Sekali lagi, Aleya hanya bisa menahan tawa dan menutupinya dengan salah satu tangannya.
"Kamu kenapa bisa begini? Habis ngapain?" tanya Syam datar menatap Delia.
"Tanya tuh sama wanita itu!" Delia menunjuk Aleya tepat di wajahnya.
"Dia?" Syam juga ikut menunjuk Aleya.
Delia mengangguk.
"Saya minta maaf, Mbak, Tuan Syam. Tapi saya betul-betul tak sengaja menabrak Mbak ini." Jelas Aleya mengarahkan jempol tangannya ke Delia.
"Hah, mudah sekali kau minta maaf! Apa kau tahu berapa biaya yang harus kukeluarkan untuk mengobati luka di sikuku ini, hah!" lantang Delia.
Syam hanya menggelengkan kepalanya. "Delia, cukup!
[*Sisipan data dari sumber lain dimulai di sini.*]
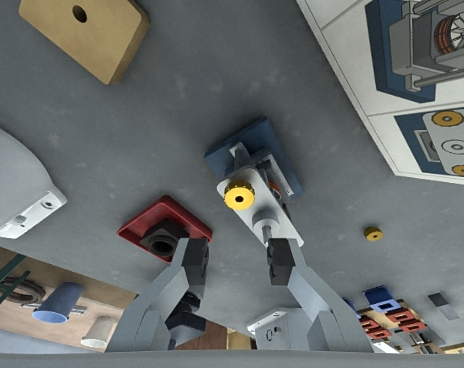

Sudah, hentikan dan jangan diteruskan!" perintah Syam mengibaskan tangan kanannya saat Delia hendak bicara lagi.
"Tapi, Ayah …." rengek Delia.
"Cukup Ayah bilang!" gertak Syam dengan lantang. Delia langsung mengendikkan kedua bahunya dan menatap dengan ekspresi wajah yang terkejut menatap sang ayah.
"Ka--Kak," suara Kija memecah kekikukkan di antara mereka bertiga.
"Permisi." Aleya langsung menghampiri sang adik yang kini telah dalam posisi duduk di atas kasur ruang UKS.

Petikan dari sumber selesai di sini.